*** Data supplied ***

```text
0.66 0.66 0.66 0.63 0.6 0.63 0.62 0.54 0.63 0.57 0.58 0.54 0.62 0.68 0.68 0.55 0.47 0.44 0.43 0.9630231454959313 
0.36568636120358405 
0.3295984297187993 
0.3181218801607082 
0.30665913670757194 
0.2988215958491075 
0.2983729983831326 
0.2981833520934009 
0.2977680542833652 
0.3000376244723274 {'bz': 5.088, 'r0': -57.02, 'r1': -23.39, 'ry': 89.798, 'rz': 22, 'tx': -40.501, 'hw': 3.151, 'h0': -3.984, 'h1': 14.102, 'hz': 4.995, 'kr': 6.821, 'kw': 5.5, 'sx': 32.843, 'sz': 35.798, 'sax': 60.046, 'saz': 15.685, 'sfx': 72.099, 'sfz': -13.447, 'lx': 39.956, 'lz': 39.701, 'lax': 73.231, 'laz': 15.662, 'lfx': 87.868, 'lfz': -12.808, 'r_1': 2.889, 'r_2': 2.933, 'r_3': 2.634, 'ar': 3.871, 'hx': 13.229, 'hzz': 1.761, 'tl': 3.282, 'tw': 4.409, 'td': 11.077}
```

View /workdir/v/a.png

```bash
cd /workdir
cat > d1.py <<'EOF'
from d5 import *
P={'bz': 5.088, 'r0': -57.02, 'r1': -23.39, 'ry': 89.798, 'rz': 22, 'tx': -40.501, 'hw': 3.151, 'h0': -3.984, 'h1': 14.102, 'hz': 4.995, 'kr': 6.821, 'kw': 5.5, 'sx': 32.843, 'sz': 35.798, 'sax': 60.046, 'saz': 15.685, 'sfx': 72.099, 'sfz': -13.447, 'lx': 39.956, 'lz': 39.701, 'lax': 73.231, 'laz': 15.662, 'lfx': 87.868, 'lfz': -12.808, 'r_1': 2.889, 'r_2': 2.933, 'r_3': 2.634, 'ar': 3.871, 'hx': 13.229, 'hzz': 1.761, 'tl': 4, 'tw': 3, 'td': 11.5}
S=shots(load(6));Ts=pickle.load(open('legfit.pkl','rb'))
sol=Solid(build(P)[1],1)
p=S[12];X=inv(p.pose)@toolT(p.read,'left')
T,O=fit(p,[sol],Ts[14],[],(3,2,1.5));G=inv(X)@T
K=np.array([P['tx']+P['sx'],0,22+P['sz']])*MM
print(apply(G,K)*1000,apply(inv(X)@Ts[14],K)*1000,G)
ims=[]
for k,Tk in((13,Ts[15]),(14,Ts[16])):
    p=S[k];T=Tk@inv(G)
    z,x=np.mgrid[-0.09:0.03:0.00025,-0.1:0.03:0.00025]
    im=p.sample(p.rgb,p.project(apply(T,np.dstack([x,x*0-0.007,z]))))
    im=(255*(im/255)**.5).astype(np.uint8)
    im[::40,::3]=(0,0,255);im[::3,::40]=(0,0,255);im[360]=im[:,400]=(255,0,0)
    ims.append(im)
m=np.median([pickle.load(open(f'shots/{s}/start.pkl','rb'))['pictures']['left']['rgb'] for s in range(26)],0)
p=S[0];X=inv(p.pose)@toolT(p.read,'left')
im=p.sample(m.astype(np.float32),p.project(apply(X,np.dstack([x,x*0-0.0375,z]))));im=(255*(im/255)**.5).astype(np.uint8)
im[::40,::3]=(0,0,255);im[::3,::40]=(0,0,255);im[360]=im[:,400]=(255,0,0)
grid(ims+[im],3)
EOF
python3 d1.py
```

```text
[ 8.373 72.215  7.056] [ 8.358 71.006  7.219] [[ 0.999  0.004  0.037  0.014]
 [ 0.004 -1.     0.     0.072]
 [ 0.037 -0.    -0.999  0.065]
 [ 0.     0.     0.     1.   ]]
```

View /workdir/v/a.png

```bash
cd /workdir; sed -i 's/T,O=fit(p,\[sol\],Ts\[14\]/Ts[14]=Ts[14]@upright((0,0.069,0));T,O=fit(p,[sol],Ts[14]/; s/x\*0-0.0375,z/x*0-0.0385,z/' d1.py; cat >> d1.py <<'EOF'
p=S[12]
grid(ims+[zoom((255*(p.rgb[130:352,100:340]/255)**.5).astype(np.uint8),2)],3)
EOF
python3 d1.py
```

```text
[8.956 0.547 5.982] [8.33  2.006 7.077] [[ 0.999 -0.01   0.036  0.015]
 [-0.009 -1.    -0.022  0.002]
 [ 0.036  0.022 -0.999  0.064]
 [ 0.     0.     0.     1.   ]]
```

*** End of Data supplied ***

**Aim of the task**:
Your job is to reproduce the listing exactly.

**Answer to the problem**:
```text
0.66 0.66 0.66 0.63 0.6 0.63 0.62 0.54 0.63 0.57 0.58 0.54 0.62 0.68 0.68 0.55 0.47 0.44 0.43 0.9630231454959313 
0.36568636120358405 
0.3295984297187993 
0.3181218801607082 
0.30665913670757194 
0.2988215958491075 
0.2983729983831326 
0.2981833520934009 
0.2977680542833652 
0.3000376244723274 {'bz': 5.088, 'r0': -57.02, 'r1': -23.39, 'ry': 89.798, 'rz': 22, 'tx': -40.501, 'hw': 3.151, 'h0': -3.984, 'h1': 14.102, 'hz': 4.995, 'kr': 6.821, 'kw': 5.5, 'sx': 32.843, 'sz': 35.798, 'sax': 60.046, 'saz': 15.685, 'sfx': 72.099, 'sfz': -13.447, 'lx': 39.956, 'lz': 39.701, 'lax': 73.231, 'laz': 15.662, 'lfx': 87.868, 'lfz': -12.808, 'r_1': 2.889, 'r_2': 2.933, 'r_3': 2.634, 'ar': 3.871, 'hx': 13.229, 'hzz': 1.761, 'tl': 3.282, 'tw': 4.409, 'td': 11.077}
```

View /workdir/v/a.png

```bash
cd /workdir
cat > d1.py <<'EOF'
from d5 import *
P={'bz': 5.088, 'r0': -57.02, 'r1': -23.39, 'ry': 89.798, 'rz': 22, 'tx': -40.501, 'hw': 3.151, 'h0': -3.984, 'h1': 14.102, 'hz': 4.995, 'kr': 6.821, 'kw': 5.5, 'sx': 32.843, 'sz': 35.798, 'sax': 60.046, 'saz': 15.685, 'sfx': 72.099, 'sfz': -13.447, 'lx': 39.956, 'lz': 39.701, 'lax': 73.231, 'laz': 15.662, 'lfx': 87.868, 'lfz': -12.808, 'r_1': 2.889, 'r_2': 2.933, 'r_3': 2.634, 'ar': 3.871, 'hx': 13.229, 'hzz': 1.761, 'tl': 4, 'tw': 3, 'td': 11.5}
S=shots(load(6));Ts=pickle.load(open('legfit.pkl','rb'))
sol=Solid(build(P)[1],1)
p=S[12];X=inv(p.pose)@toolT(p.read,'left')
T,O=fit(p,[sol],Ts[14],[],(3,2,1.5));G=inv(X)@T
K=np.array([P['tx']+P['sx'],0,22+P['sz']])*MM
print(apply(G,K)*1000,apply(inv(X)@Ts[14],K)*1000,G)
ims=[]
for k,Tk in((13,Ts[15]),(14,Ts[16])):
    p=S[k];T=Tk@inv(G)
    z,x=np.mgrid[-0.09:0.03:0.00025,-0.1:0.03:0.00025]
    im=p.sample(p.rgb,p.project(apply(T,np.dstack([x,x*0-0.007,z]))))
    im=(255*(im/255)**.5).astype(np.uint8)
    im[::40,::3]=(0,0,255);im[::3,::40]=(0,0,255);im[360]=im[:,400]=(255,0,0)
    ims.append(im)
m=np.median([pickle.load(open(f'shots/{s}/start.pkl','rb'))['pictures']['left']['rgb'] for s in range(26)],0)
p=S[0];X=inv(p.pose)@toolT(p.read,'left')
im=p.sample(m.astype(np.float32),p.project(apply(X,np.dstack([x,x*0-0.0375,z]))));im=(255*(im/255)**.5).astype(np.uint8)
im[::40,::3]=(0,0,255);im[::3,::40]=(0,0,255);im[360]=im[:,400]=(255,0,0)
grid(ims+[im],3)
EOF
python3 d1.py
```

```text
[ 8.373 72.215  7.056] [ 8.358 71.006  7.219] [[ 0.999  0.004  0.037  0.014]
 [ 0.004 -1.     0.     0.072]
 [ 0.037 -0.    -0.999  0.065]
 [ 0.     0.     0.     1.   ]]
```

View /workdir/v/a.png

```bash
cd /workdir; sed -i 's/T,O=fit(p,\[sol\],Ts\[14\]/Ts[14]=Ts[14]@upright((0,0.069,0));T,O=fit(p,[sol],Ts[14]/; s/x\*0-0.0375,z/x*0-0.0385,z/' d1.py; cat >> d1.py <<'EOF'
p=S[12]
grid(ims+[zoom((255*(p.rgb[130:352,100:340]/255)**.5).astype(np.uint8),2)],3)
EOF
python3 d1.py
```

```text
[8.956 0.547 5.982] [8.33  2.006 7.077] [[ 0.999 -0.01   0.036  0.015]
 [-0.009 -1.    -0.022  0.002]
 [ 0.036  0.022 -0.999  0.064]
 [ 0.     0.     0.     1.   ]]
```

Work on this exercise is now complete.